В таком рассказчике «Сорочинской ярмарки» и «Майской ночи» Гоголь в 1831 года иронически персонифицировал себя самого, каким он был всего два года назад. Не желая жертвовать двумя самыми поэтичными повестями первой части своих «Вечеров», Гоголь уже в предисловии обнажает конфликтную несовместимость двух стилистических пластов книги. Выясняется, что нечетные повести рассказывает приезжий из Полтавы, а четные – дьячок Диканьской церкви. Два эти оригинала находятся в ссоре, и Рудый Панько явно держит сторону дьяка:
А один из гостей… Ну, тут же был такой панич, что хоть сейчас нарядить в заседатели и подкормии. Бывало, поставит перед собой палец и, глядя на него, пойдет рассказывать вычурно да хитро, как в печатных книжках! Иной раз слушаешь, слушаешь, да и раздумье нападет. Ничего, хоть убей, не понимаешь. Откуда он слов поднабрался таких! Фома Григорьевич раз ему насчет этого сплел присказку. (1, 105).
Во второй части «Вечеров» полтавский краснобай изгоняется с хутора, а тем самым – из книги.
2
Первоначально Гоголь считал, что, обладая запасом «малороссийских былей», он может продолжать «Вечера» в течение нескольких выпусков, а потому обещал в предисловии: «Лишь бы слушали да читали, а у меня, пожалуй, только лень рыться, наберется и на десять таких книжек» (1, 106). Однако в начале второй части он уже заявлял: «Вот вам и другая книжка, а лучше сказать, последняя» (1, 106). Мир предания уже прямо сталкивается с современностью и в конечном счете оказывается незащищенным, призрачным, условным.
Даже в «Ночи перед Рождеством», сюжетно наиболее близкой к «Майской ночи», рассказ не обособлен вовсе от прозаической повседневности. Как можно догадаться, ведет этот рассказ приезжий из Миргорода:
Приехал еще… вот позабыл, право, имя и фамилию… Осип… Осип… Боже мой, его знает весь Миргород! Он еще когда говорит, то всегда щелкнет наперед пальцем и подперетсяв боки… (1, 196).
Повествуя о забавной небывальщине, он не может, однако, отрешиться от живых впечатлений:
… ноги у черта были так тонки, что если бы такие имел яресковый голова, то он переломал бы их в первом казачке. Но зато сзади он был настоящий губернский стряпчий в мундире, потому что у него висел хвост такой острый и длинный, как теперешние мундирные фалды (1, 202).

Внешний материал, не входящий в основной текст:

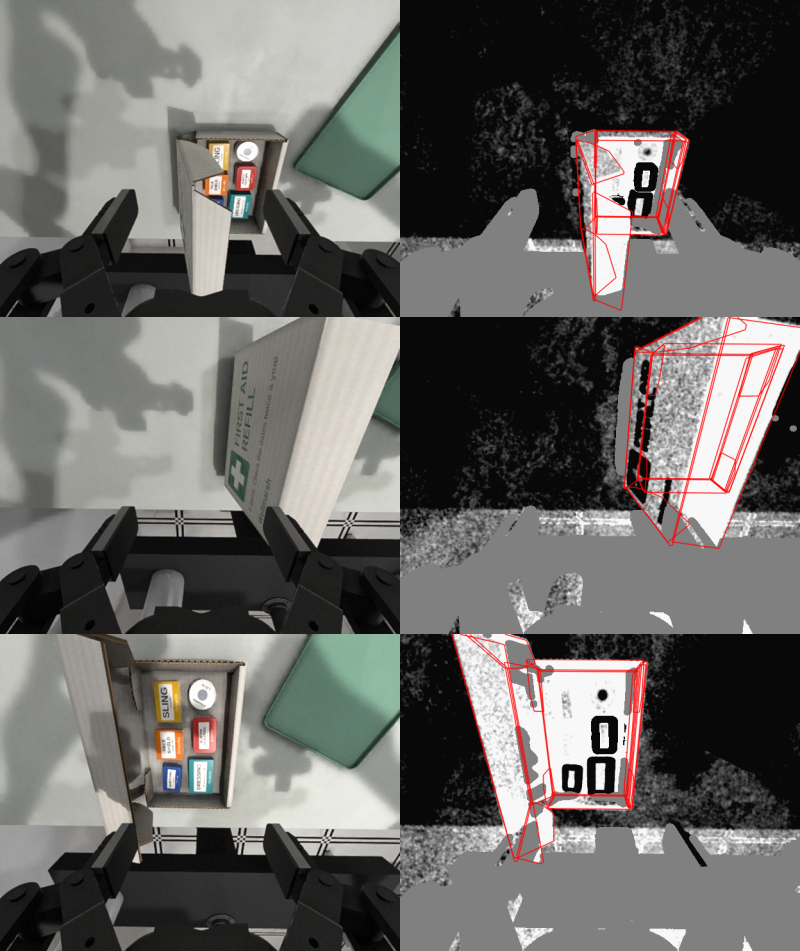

Попутно, хотя и некстати, вспоминаются и сорочинский заседатель, и судья, и городничий, и подкормий, и канцелярист волостного писаря и проч. Современные подробности по-гоголевски (как у зрелого Гоголя) здесь представлены чрезмерно, но сам опыт бытописания писатель не в последнюю очередь черпает в пушкинских повестях, доводя его до гротесковых пределов.
Стремительное мужание таланта Гоголя не в последнюю очередь объяснялось тем, что с 1831 года он очутился в среде ведущих русских писателей. «Все лето я прожил в Павловске и в Царском Селе, – пишет он 2 ноября 1831 года А. С. Данилевскому. – Почти каждый вечер собирались мы: Жуковский, Пушкин и я. О, если бы ты знал, сколько прелестей вышло из-под пера сих мужей. У Пушкина повесть, октавами писанная „Кухарка“, в которой вся Коломна и петербургская природа живая. – Кроме того, сказки русские, народные – не то, что „Руслан и Людмила“, но совершенно русские. Одна даже писана без размера, только с рифмами и прелесть невообразимая…» (1, 214). В полной мере воссоздать эти контакты невозможно, но все-таки стоит попытаться выделить пушкинское начало в повестях, которые Гоголь писал летом 1831 года и которые вошли потом во вторую часть «Вечеров на хуторе близ Диканьки».
Может показаться случайным некоторая сюжетная перекличка «Ночи перед Рождеством» с лицейской поэмой Пушкина «Монах», где использовано житие Иоанна Новгородского, слетавшего на бесе в Иерусалим. Но в том, что, изображая одураченного Вакулой черта, Гоголь вспоминал забавного бесенка из сказки о Балде, сомневаться, как нам кажется, не приходится.